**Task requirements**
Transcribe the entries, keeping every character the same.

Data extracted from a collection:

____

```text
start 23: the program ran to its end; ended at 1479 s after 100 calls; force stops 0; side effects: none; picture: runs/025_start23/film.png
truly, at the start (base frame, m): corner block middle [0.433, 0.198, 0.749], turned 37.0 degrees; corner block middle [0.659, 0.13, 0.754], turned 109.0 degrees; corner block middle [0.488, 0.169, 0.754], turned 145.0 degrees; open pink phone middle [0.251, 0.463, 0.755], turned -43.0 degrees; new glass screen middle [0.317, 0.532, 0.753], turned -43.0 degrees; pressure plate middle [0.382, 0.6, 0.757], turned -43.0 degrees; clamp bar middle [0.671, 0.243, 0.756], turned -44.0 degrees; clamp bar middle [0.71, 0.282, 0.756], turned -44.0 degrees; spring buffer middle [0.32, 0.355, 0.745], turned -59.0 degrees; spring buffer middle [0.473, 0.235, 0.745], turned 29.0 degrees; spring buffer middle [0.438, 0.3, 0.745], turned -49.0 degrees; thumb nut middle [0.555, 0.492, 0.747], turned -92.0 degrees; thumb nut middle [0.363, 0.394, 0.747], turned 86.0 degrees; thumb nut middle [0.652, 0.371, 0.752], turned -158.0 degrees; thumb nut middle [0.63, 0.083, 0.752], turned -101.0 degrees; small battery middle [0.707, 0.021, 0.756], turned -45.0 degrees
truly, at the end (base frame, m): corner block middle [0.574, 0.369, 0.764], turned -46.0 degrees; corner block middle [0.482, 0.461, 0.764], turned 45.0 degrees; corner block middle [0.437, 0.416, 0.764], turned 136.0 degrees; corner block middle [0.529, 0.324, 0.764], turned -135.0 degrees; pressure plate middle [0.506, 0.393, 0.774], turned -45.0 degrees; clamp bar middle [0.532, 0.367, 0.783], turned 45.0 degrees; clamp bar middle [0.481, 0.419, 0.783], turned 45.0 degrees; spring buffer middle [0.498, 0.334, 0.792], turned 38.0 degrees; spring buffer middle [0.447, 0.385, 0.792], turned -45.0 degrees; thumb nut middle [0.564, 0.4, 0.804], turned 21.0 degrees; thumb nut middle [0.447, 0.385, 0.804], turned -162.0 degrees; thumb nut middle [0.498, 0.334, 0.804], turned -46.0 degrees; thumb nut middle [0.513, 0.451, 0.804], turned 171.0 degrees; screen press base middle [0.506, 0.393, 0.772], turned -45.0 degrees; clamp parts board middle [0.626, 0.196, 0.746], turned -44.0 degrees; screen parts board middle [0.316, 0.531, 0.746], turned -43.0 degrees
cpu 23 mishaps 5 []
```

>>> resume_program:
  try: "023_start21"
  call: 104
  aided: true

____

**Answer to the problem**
```text
start 23: the program ran to its end; ended at 1479 s after 100 calls; force stops 0; side effects: none; picture: runs/025_start23/film.png
truly, at the start (base frame, m): corner block middle [0.433, 0.198, 0.749], turned 37.0 degrees; corner block middle [0.659, 0.13, 0.754], turned 109.0 degrees; corner block middle [0.488, 0.169, 0.754], turned 145.0 degrees; open pink phone middle [0.251, 0.463, 0.755], turned -43.0 degrees; new glass screen middle [0.317, 0.532, 0.753], turned -43.0 degrees; pressure plate middle [0.382, 0.6, 0.757], turned -43.0 degrees; clamp bar middle [0.671, 0.243, 0.756], turned -44.0 degrees; clamp bar middle [0.71, 0.282, 0.756], turned -44.0 degrees; spring buffer middle [0.32, 0.355, 0.745], turned -59.0 degrees; spring buffer middle [0.473, 0.235, 0.745], turned 29.0 degrees; spring buffer middle [0.438, 0.3, 0.745], turned -49.0 degrees; thumb nut middle [0.555, 0.492, 0.747], turned -92.0 degrees; thumb nut middle [0.363, 0.394, 0.747], turned 86.0 degrees; thumb nut middle [0.652, 0.371, 0.752], turned -158.0 degrees; thumb nut middle [0.63, 0.083, 0.752], turned -101.0 degrees; small battery middle [0.707, 0.021, 0.756], turned -45.0 degrees
truly, at the end (base frame, m): corner block middle [0.574, 0.369, 0.764], turned -46.0 degrees; corner block middle [0.482, 0.461, 0.764], turned 45.0 degrees; corner block middle [0.437, 0.416, 0.764], turned 136.0 degrees; corner block middle [0.529, 0.324, 0.764], turned -135.0 degrees; pressure plate middle [0.506, 0.393, 0.774], turned -45.0 degrees; clamp bar middle [0.532, 0.367, 0.783], turned 45.0 degrees; clamp bar middle [0.481, 0.419, 0.783], turned 45.0 degrees; spring buffer middle [0.498, 0.334, 0.792], turned 38.0 degrees; spring buffer middle [0.447, 0.385, 0.792], turned -45.0 degrees; thumb nut middle [0.564, 0.4, 0.804], turned 21.0 degrees; thumb nut middle [0.447, 0.385, 0.804], turned -162.0 degrees; thumb nut middle [0.498, 0.334, 0.804], turned -46.0 degrees; thumb nut middle [0.513, 0.451, 0.804], turned 171.0 degrees; screen press base middle [0.506, 0.393, 0.772], turned -45.0 degrees; clamp parts board middle [0.626, 0.196, 0.746], turned -44.0 degrees; screen parts board middle [0.316, 0.531, 0.746], turned -43.0 degrees
cpu 23 mishaps 5 []
```

>>> resume_program:
  try: "023_start21"
  call: 104
  aided: true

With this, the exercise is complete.